Justice and Due Process

Crack and Powder Cocaine Disparities Highlight Deeper Problem with Drug Laws

US Attorney general Merrick Garland has rightly been praised for working to end sentencing disparities between different forms of cocaine. Crack and powder cocaine are chemically identical and pose the same type of risks to users and the public.

Yet despite these similarities, federal law has punished possession and distribution of crack much more harshly than that of powder: the maximum sentence for possession of powder is one year in jail while possession of five grams of crack is punished by five years in prison. 

This discrepancy is symptomatic of a much larger problem: drug classifications are not objective and do not accurately reflect societal or individual harm. 

Psilocybin has been ranked as the least harmful drug, and numerous studies have found it has significant and long-lasting benefits for those suffering from depression. Yet, it remains categorized as Schedule 1, which is ostensibly only for “drugs with no currently accepted medical use and a high potential for abuse.”

Meanwhile, doctors routinely prescribe addictive opiates for pain; Ritalin, a chemical cousin of methamphetamine, to children with ADHD; and methadone, itself frequently abused, to people struggling with addiction.
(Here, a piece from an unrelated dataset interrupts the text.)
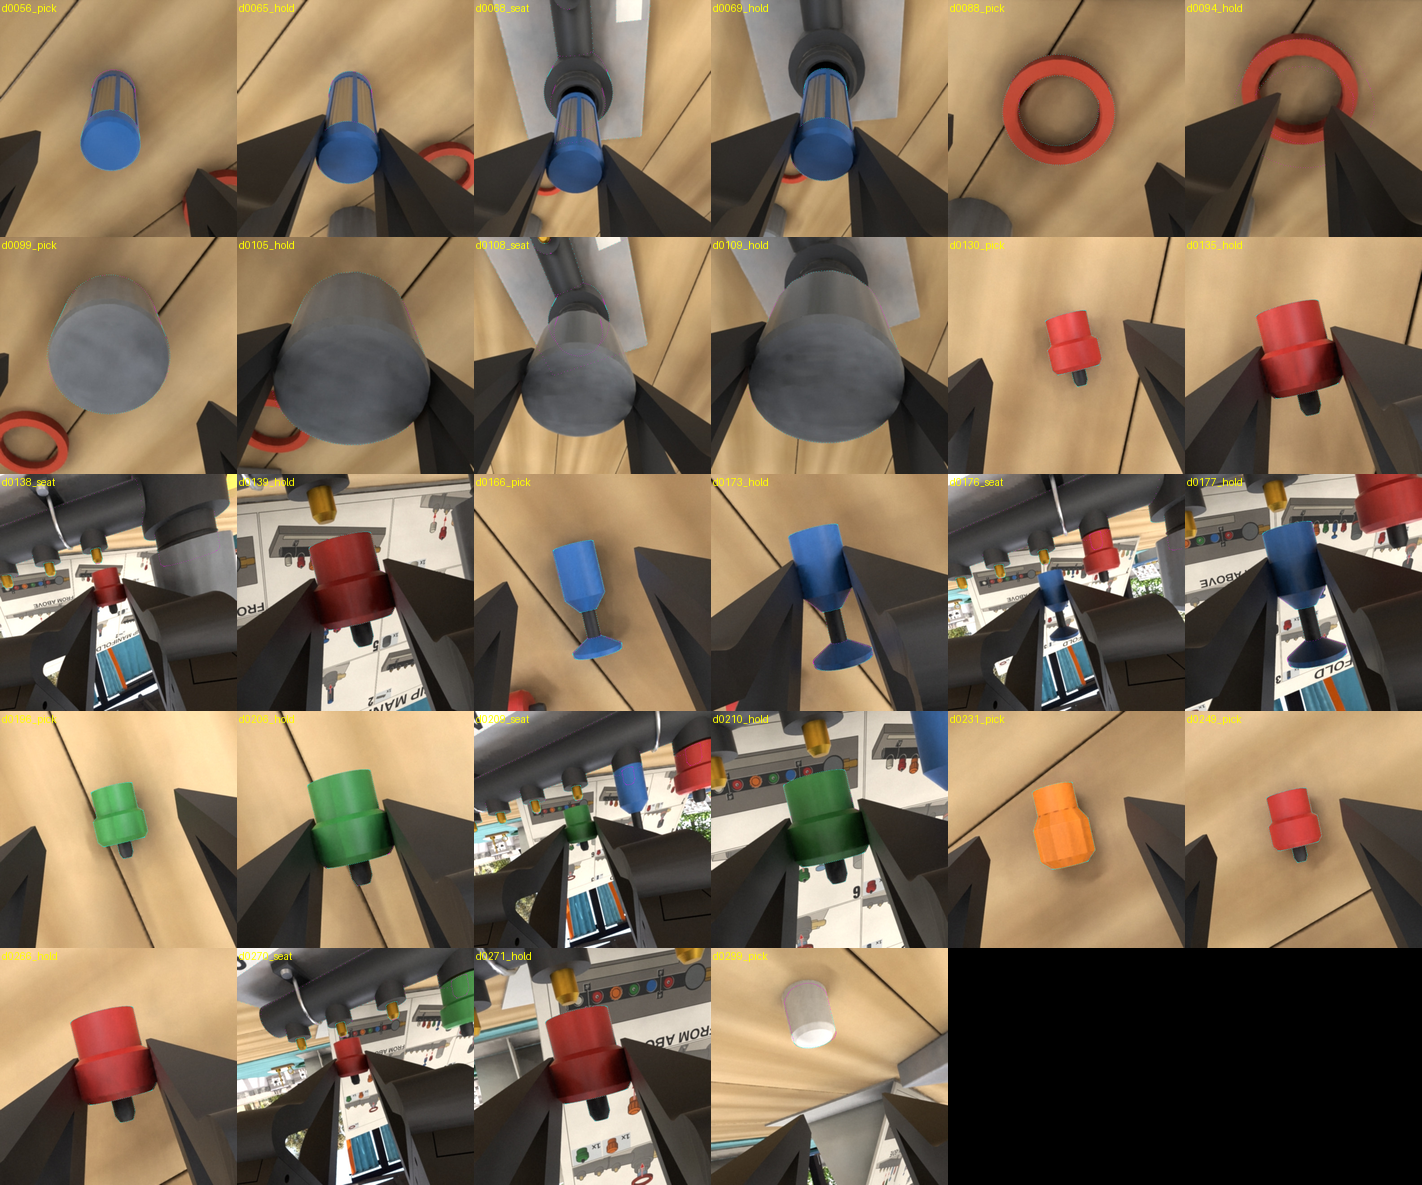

There is little scientific basis for which chemicals can be ingested legally and which can land you in prison. 

Branding people criminals and curtailing their freedom is a weighty step. It is justified only if there is significant evidence that their choice is harming others and the proposed sanction will do something to ameliorate that harm.

Current drug penalties pass neither of these tests. Lawmakers owe it to both those accused of drug crimes and the taxpayers, who fund their prosecution and incarceration, to make sure that drug classifications and penalties are grounded in objective fact.